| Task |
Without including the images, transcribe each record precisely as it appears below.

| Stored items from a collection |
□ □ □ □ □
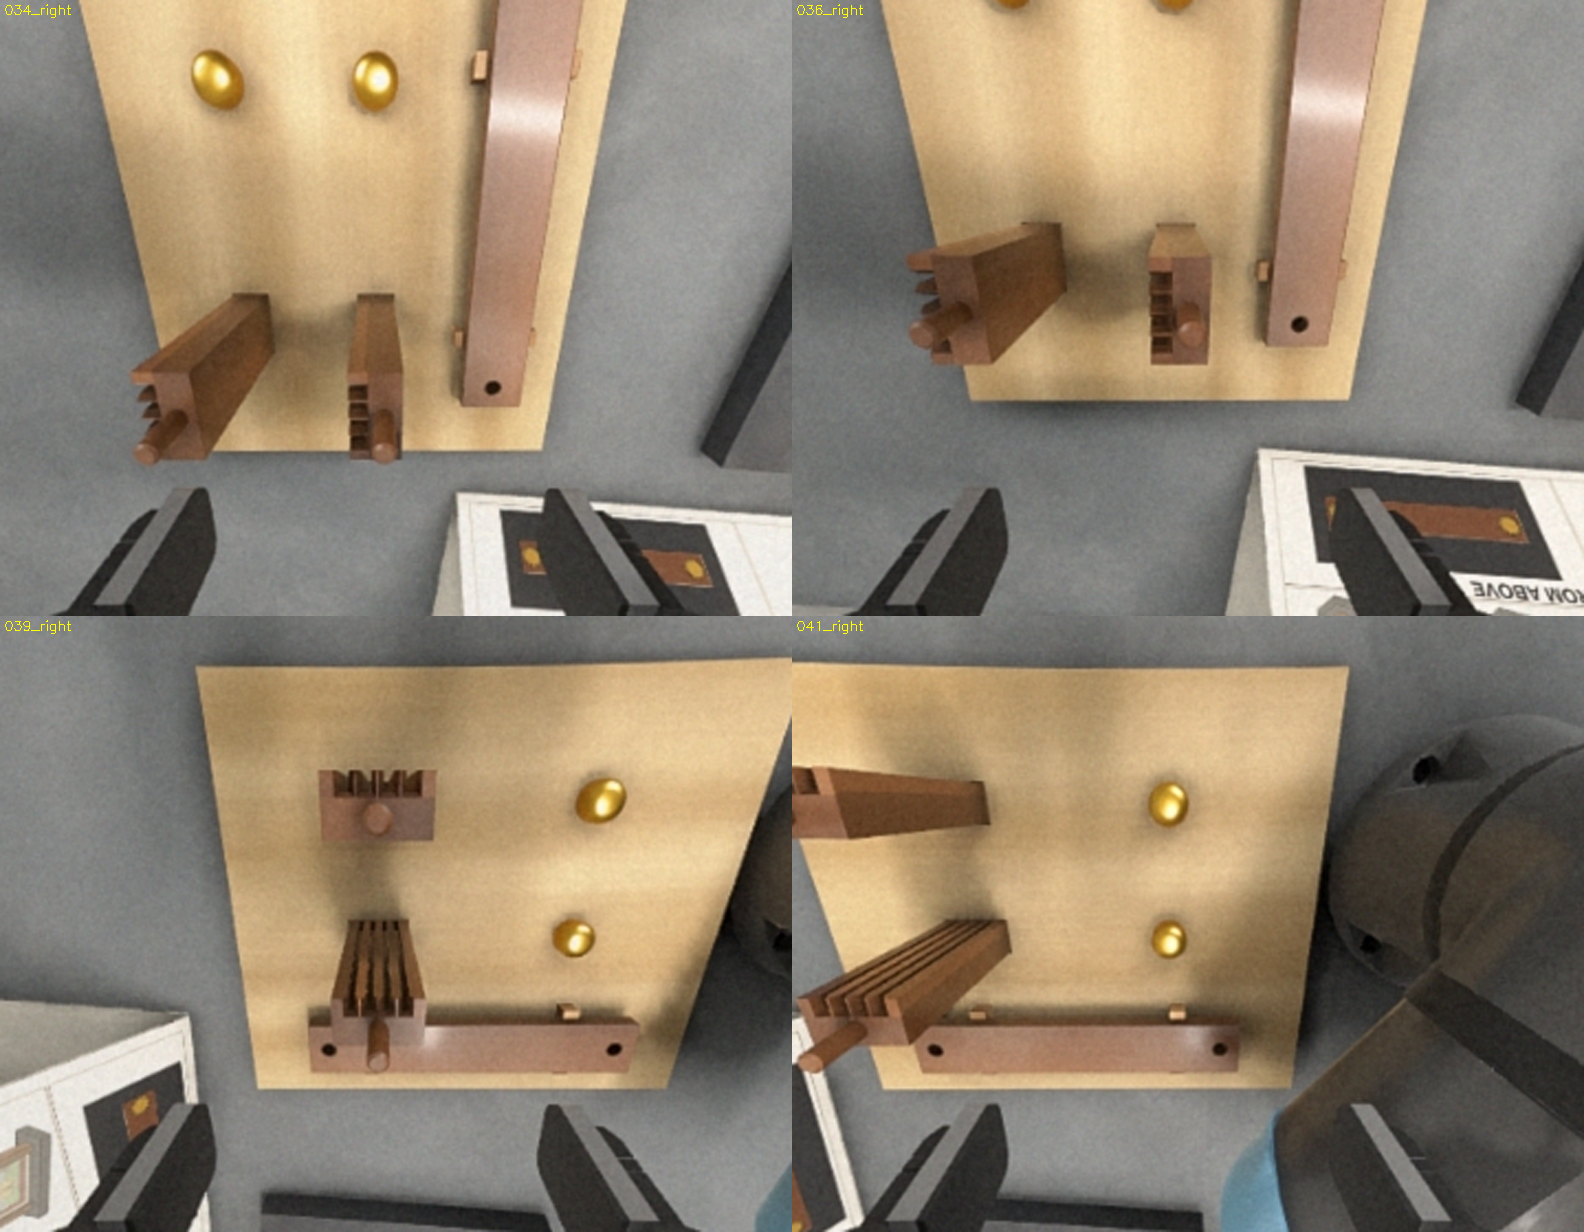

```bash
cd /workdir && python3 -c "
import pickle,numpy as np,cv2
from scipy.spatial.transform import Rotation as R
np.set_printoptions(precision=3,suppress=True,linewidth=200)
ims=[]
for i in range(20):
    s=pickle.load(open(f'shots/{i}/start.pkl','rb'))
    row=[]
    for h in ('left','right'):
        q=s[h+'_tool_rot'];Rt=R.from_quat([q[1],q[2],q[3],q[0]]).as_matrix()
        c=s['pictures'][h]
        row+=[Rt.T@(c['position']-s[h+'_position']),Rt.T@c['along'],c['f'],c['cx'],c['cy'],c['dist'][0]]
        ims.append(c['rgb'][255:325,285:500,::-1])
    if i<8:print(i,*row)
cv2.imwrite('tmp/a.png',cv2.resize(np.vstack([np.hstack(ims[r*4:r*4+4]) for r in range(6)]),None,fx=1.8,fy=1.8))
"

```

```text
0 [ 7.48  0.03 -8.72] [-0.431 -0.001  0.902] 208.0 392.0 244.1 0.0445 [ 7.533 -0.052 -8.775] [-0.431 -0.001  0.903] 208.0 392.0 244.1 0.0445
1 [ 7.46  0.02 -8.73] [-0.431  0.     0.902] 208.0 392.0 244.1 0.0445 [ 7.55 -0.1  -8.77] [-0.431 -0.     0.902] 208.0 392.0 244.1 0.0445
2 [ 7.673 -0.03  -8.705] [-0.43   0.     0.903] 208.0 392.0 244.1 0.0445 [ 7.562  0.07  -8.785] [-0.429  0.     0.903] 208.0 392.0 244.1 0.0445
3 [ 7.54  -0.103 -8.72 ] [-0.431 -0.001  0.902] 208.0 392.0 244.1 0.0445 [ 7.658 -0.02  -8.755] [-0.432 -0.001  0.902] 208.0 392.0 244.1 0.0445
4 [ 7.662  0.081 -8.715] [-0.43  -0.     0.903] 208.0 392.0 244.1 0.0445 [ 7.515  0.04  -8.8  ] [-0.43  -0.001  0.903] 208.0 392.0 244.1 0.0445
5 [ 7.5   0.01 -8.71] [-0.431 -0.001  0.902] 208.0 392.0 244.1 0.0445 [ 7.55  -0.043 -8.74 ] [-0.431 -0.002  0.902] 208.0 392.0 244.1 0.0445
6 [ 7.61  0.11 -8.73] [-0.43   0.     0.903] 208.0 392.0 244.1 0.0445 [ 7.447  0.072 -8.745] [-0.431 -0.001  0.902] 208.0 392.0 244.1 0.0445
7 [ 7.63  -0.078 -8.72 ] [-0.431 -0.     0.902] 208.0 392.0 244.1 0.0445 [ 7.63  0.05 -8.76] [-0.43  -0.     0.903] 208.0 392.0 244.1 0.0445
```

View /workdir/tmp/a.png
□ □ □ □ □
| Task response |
```bash
cd /workdir && python3 -c "
import pickle,numpy as np,cv2
from scipy.spatial.transform import Rotation as R
np.set_printoptions(precision=3,suppress=True,linewidth=200)
ims=[]
for i in range(20):
    s=pickle.load(open(f'shots/{i}/start.pkl','rb'))
    row=[]
    for h in ('left','right'):
        q=s[h+'_tool_rot'];Rt=R.from_quat([q[1],q[2],q[3],q[0]]).as_matrix()
        c=s['pictures'][h]
        row+=[Rt.T@(c['position']-s[h+'_position']),Rt.T@c['along'],c['f'],c['cx'],c['cy'],c['dist'][0]]
        ims.append(c['rgb'][255:325,285:500,::-1])
    if i<8:print(i,*row)
cv2.imwrite('tmp/a.png',cv2.resize(np.vstack([np.hstack(ims[r*4:r*4+4]) for r in range(6)]),None,fx=1.8,fy=1.8))
"

```

```text
0 [ 7.48  0.03 -8.72] [-0.431 -0.001  0.902] 208.0 392.0 244.1 0.0445 [ 7.533 -0.052 -8.775] [-0.431 -0.001  0.903] 208.0 392.0 244.1 0.0445
1 [ 7.46  0.02 -8.73] [-0.431  0.     0.902] 208.0 392.0 244.1 0.0445 [ 7.55 -0.1  -8.77] [-0.431 -0.     0.902] 208.0 392.0 244.1 0.0445
2 [ 7.673 -0.03  -8.705] [-0.43   0.     0.903] 208.0 392.0 244.1 0.0445 [ 7.562  0.07  -8.785] [-0.429  0.     0.903] 208.0 392.0 244.1 0.0445
3 [ 7.54  -0.103 -8.72 ] [-0.431 -0.001  0.902] 208.0 392.0 244.1 0.0445 [ 7.658 -0.02  -8.755] [-0.432 -0.001  0.902] 208.0 392.0 244.1 0.0445
4 [ 7.662  0.081 -8.715] [-0.43  -0.     0.903] 208.0 392.0 244.1 0.0445 [ 7.515  0.04  -8.8  ] [-0.43  -0.001  0.903] 208.0 392.0 244.1 0.0445
5 [ 7.5   0.01 -8.71] [-0.431 -0.001  0.902] 208.0 392.0 244.1 0.0445 [ 7.55  -0.043 -8.74 ] [-0.431 -0.002  0.902] 208.0 392.0 244.1 0.0445
6 [ 7.61  0.11 -8.73] [-0.43   0.     0.903] 208.0 392.0 244.1 0.0445 [ 7.447  0.072 -8.745] [-0.431 -0.001  0.902] 208.0 392.0 244.1 0.0445
7 [ 7.63  -0.078 -8.72 ] [-0.431 -0.     0.902] 208.0 392.0 244.1 0.0445 [ 7.63  0.05 -8.76] [-0.43  -0.     0.903] 208.0 392.0 244.1 0.0445
```

View /workdir/tmp/a.png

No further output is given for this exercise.